Wahab Asnida Abd, Salim Maheza Irna Mohamad, Ahamat Mohamad Asmidzam, Manaf Noraida Abd, Yunus Jasmy, Lai Khin Wee
Faculty of Biosciences and Medical Engineering, University of Technology Malaysia, 81310, Johor Bahru, Malaysia.
Thermal Fluid Unit, HVACR Section, Malaysia France Institute, University of Kuala Lumpur, 43650, Selangor, Malaysia.
Med Biol Eng Comput. 2016 Sep;54(9):1363-73. doi: 10.1007/s11517-015-1403-7. Epub 2015 Oct 13.

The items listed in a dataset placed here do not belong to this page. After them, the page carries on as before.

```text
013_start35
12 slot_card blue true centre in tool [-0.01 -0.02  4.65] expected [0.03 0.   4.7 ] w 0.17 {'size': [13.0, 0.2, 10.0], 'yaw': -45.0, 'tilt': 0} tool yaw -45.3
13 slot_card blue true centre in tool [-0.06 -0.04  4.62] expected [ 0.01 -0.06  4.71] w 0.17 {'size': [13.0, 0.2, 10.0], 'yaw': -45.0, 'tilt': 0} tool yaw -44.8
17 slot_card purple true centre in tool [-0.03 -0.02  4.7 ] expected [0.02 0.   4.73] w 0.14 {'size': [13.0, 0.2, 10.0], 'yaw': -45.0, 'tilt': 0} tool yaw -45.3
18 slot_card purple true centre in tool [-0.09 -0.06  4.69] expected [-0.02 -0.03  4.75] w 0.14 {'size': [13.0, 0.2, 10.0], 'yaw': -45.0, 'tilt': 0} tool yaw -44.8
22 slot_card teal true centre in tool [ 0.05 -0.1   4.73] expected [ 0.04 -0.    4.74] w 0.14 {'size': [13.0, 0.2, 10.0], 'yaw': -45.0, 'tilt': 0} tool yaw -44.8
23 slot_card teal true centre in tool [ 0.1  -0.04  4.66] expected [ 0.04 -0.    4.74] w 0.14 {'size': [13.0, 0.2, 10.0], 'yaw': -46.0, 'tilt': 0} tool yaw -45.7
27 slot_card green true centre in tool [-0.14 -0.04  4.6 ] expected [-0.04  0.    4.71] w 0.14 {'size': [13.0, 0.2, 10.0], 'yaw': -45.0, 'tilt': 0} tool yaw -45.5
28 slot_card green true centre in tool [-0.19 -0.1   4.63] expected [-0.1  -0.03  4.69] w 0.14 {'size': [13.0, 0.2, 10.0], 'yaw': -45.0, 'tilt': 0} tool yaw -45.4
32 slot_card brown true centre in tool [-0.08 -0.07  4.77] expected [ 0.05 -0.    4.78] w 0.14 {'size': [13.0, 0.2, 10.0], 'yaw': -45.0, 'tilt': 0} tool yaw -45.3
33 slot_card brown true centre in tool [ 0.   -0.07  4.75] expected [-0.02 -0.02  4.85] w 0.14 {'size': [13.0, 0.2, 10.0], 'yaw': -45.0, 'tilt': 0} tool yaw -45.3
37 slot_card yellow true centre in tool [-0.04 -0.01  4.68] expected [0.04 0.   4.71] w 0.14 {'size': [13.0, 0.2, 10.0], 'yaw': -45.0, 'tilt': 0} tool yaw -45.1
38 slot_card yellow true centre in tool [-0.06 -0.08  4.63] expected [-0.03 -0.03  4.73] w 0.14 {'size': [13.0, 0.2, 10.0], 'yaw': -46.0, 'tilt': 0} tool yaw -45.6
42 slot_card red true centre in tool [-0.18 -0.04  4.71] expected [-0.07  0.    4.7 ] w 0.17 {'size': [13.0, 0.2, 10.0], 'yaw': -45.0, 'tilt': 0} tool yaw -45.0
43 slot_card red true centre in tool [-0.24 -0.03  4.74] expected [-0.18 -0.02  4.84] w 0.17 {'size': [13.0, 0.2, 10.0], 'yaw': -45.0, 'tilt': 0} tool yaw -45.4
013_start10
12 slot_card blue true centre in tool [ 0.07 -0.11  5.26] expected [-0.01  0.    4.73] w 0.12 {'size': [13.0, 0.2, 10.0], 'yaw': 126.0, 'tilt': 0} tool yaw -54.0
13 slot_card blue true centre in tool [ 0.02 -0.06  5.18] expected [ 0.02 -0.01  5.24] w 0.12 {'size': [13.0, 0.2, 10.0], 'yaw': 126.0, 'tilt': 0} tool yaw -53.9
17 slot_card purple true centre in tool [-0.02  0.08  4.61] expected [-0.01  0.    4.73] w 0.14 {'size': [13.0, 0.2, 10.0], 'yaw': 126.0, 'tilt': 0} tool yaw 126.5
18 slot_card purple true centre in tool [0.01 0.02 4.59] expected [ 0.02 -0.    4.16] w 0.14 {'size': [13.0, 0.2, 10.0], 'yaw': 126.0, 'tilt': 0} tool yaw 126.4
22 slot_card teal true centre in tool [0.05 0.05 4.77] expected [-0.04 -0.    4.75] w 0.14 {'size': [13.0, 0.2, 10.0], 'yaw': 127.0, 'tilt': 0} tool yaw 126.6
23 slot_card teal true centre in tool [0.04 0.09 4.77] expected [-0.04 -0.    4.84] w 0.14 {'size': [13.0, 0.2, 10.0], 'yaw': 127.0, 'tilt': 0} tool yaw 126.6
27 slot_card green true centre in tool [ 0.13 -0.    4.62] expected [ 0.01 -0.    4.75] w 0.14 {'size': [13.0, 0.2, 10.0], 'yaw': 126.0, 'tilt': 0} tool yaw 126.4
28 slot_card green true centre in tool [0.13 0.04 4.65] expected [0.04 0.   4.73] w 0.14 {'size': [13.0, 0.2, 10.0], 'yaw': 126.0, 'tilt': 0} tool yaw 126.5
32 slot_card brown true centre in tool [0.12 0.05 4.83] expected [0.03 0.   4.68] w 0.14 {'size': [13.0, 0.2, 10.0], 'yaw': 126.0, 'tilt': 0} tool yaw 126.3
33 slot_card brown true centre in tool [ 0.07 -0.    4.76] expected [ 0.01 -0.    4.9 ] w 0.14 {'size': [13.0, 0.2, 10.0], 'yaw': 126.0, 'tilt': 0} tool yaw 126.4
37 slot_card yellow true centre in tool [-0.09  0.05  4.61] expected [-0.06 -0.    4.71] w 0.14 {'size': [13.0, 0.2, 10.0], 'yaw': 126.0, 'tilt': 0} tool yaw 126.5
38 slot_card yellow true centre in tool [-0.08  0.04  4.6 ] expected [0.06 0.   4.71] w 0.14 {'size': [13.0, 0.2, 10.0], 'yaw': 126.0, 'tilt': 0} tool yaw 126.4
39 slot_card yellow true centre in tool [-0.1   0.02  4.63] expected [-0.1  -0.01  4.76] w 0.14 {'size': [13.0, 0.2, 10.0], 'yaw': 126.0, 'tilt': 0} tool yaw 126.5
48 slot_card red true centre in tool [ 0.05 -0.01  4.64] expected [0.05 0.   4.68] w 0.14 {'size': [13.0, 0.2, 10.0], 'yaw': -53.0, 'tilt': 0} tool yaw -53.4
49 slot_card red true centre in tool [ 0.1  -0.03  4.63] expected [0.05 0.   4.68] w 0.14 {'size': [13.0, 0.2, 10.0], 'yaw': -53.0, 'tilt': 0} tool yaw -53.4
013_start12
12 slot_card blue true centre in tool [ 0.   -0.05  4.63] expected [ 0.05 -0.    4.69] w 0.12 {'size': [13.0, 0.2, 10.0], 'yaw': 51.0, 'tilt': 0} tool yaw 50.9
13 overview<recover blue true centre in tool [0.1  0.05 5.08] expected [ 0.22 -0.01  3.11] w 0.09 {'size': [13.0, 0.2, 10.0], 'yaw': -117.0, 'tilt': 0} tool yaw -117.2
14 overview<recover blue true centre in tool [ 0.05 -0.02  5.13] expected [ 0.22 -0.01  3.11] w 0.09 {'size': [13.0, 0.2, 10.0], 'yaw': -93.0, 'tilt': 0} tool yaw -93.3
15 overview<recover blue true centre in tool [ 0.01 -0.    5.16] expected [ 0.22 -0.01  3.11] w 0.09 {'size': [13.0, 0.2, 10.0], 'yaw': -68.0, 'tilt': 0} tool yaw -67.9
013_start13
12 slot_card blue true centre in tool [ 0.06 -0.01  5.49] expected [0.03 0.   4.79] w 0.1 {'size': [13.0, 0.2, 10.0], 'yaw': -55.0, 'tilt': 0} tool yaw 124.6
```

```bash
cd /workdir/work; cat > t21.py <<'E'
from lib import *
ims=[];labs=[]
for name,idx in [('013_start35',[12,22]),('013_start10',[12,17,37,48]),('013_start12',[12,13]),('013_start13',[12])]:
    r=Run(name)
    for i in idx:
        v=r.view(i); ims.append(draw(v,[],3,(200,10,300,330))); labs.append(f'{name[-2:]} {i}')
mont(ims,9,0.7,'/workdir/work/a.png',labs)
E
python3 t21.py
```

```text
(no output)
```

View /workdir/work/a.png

Breast cancer is the most common cancer among women globally, and the number of young women diagnosed with this disease is gradually increasing over the years. Mammography is the current gold-standard technique although it is known to be less sensitive in detecting tumors in woman with dense breast tissue. Detecting an early-stage tumor in young women is very crucial for better survival chance and treatment. The thermography technique has the capability to provide an additional functional information on physiological changes to mammography by describing thermal and vascular properties of the tissues. Studies on breast thermography have been carried out to improve the accuracy level of the thermography technique in various perspectives. However, the limitation of gathering women affected by cancer in different age groups had necessitated this comprehensive study which is aimed to investigate the effect of different density levels on the surface temperature distribution profile of the breast models. These models, namely extremely dense (ED), heterogeneously dense (HD), scattered fibroglandular (SF), and predominantly fatty (PF), with embedded tumors were developed using the finite element method. A conventional Pennes' bioheat model was used to perform the numerical simulation on different case studies, and the results obtained were then compared using a hypothesis statistical analysis method to the reference breast model developed previously. The results obtained show that ED, SF, and PF breast models had significant mean differences in surface temperature profile with a p value <0.025, while HD breast model data pair agreed with the null hypothesis formulated due to the comparable tissue composition percentage to the reference model. The findings suggested that various breast density levels should be considered as a contributing factor to the surface thermal distribution profile alteration in both breast cancer detection and analysis when using the thermography technique.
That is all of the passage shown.